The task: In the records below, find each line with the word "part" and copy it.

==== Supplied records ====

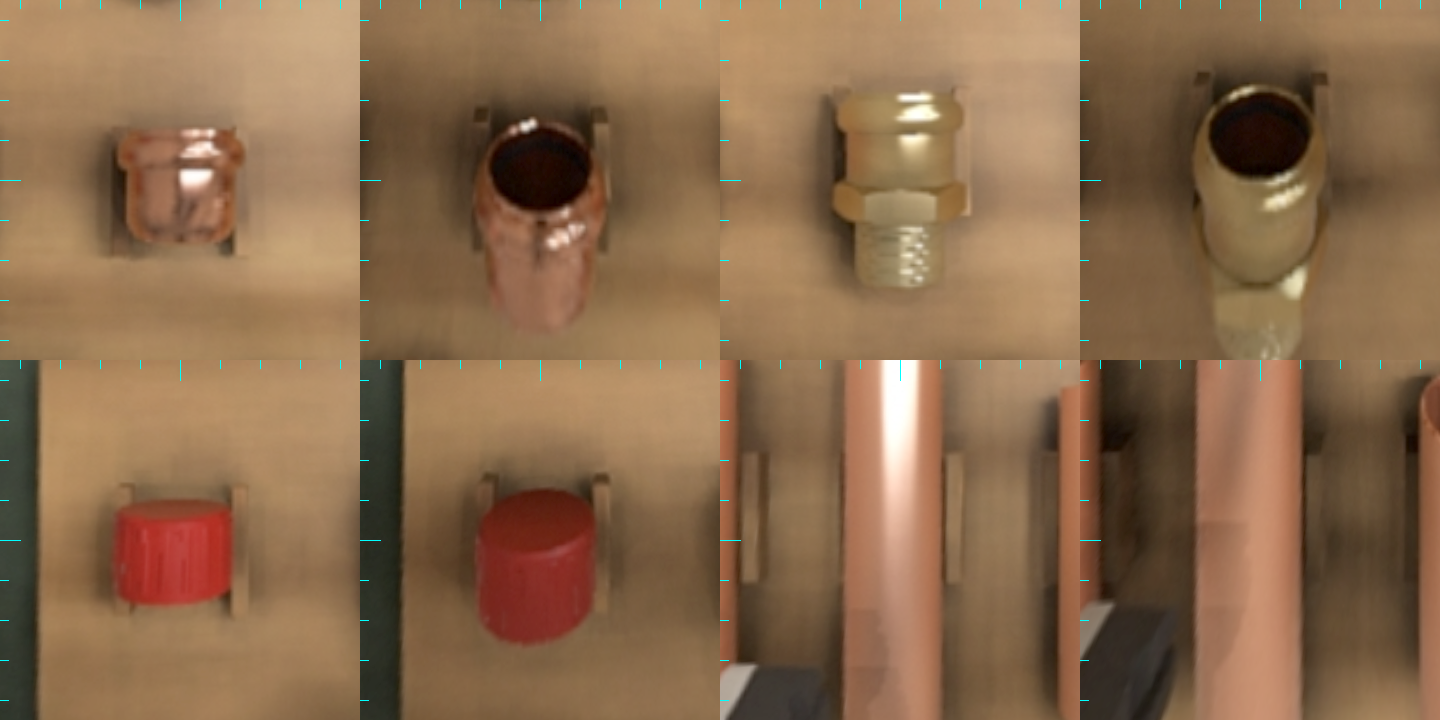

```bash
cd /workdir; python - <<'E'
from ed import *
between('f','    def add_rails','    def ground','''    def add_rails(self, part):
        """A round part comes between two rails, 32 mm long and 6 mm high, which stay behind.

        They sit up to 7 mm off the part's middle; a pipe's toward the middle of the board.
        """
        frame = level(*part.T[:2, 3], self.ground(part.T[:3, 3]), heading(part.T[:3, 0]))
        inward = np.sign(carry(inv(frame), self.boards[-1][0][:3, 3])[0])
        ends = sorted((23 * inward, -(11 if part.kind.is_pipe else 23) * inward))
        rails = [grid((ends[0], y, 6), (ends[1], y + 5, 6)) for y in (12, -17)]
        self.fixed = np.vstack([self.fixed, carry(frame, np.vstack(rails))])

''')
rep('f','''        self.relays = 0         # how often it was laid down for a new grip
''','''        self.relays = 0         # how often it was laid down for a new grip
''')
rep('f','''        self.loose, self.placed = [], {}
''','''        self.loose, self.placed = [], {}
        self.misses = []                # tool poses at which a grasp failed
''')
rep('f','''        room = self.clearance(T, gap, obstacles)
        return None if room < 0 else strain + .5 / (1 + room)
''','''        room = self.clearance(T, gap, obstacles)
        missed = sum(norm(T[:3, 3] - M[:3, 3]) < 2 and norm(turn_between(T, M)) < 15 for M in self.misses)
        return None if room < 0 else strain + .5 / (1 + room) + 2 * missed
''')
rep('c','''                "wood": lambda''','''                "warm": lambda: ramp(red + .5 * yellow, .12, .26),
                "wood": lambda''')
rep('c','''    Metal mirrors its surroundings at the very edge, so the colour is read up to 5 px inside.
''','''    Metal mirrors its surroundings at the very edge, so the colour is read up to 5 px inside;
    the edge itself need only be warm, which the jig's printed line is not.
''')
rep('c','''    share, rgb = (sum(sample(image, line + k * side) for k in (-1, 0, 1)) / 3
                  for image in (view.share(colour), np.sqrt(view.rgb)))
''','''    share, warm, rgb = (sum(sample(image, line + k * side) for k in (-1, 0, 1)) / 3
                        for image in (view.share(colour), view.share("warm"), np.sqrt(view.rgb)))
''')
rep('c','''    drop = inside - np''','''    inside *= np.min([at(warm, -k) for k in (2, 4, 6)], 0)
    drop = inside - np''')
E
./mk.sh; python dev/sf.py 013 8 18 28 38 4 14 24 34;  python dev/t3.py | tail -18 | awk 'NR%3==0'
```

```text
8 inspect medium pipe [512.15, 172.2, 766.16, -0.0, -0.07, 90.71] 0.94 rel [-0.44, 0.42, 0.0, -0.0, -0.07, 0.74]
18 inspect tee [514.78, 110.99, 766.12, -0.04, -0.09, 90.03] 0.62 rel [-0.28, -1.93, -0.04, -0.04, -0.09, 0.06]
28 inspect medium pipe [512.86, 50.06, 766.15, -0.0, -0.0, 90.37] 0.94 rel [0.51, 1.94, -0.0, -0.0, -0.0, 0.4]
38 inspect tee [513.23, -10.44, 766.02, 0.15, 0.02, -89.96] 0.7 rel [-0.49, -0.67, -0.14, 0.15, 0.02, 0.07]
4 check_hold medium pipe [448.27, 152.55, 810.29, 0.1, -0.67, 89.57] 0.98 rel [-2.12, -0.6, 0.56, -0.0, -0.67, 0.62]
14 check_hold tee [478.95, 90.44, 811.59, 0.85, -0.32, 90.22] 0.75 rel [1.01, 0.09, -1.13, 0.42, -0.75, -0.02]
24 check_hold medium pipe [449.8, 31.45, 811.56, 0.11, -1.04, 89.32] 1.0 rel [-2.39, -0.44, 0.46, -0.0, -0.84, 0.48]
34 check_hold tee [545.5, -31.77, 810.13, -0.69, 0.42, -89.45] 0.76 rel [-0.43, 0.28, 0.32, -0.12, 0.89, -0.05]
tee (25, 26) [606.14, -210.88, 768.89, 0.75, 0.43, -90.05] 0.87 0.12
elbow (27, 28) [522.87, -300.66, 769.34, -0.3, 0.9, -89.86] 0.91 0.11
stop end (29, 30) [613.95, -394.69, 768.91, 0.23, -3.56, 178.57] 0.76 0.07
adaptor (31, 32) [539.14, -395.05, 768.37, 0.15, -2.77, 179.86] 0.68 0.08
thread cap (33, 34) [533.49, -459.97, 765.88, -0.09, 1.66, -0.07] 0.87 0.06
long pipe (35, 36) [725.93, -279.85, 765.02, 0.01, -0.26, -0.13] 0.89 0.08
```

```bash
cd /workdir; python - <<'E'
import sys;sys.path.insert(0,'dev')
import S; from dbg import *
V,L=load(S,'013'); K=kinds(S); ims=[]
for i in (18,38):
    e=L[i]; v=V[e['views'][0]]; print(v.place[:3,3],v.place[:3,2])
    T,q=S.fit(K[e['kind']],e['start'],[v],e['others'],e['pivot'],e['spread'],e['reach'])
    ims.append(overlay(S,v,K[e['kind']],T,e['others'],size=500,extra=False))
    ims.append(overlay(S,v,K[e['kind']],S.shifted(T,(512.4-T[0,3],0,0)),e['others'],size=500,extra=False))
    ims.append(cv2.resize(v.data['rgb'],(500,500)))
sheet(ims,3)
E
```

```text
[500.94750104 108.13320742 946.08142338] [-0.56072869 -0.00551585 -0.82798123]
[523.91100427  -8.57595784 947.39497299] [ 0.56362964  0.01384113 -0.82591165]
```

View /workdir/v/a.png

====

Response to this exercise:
between('f','    def add_rails','    def ground','''    def add_rails(self, part):
        """A round part comes between two rails, 32 mm long and 6 mm high, which stay behind.
        They sit up to 7 mm off the part's middle; a pipe's toward the middle of the board.
        frame = level(*part.T[:2, 3], self.ground(part.T[:3, 3]), heading(part.T[:3, 0]))
        ends = sorted((23 * inward, -(11 if part.kind.is_pipe else 23) * inward))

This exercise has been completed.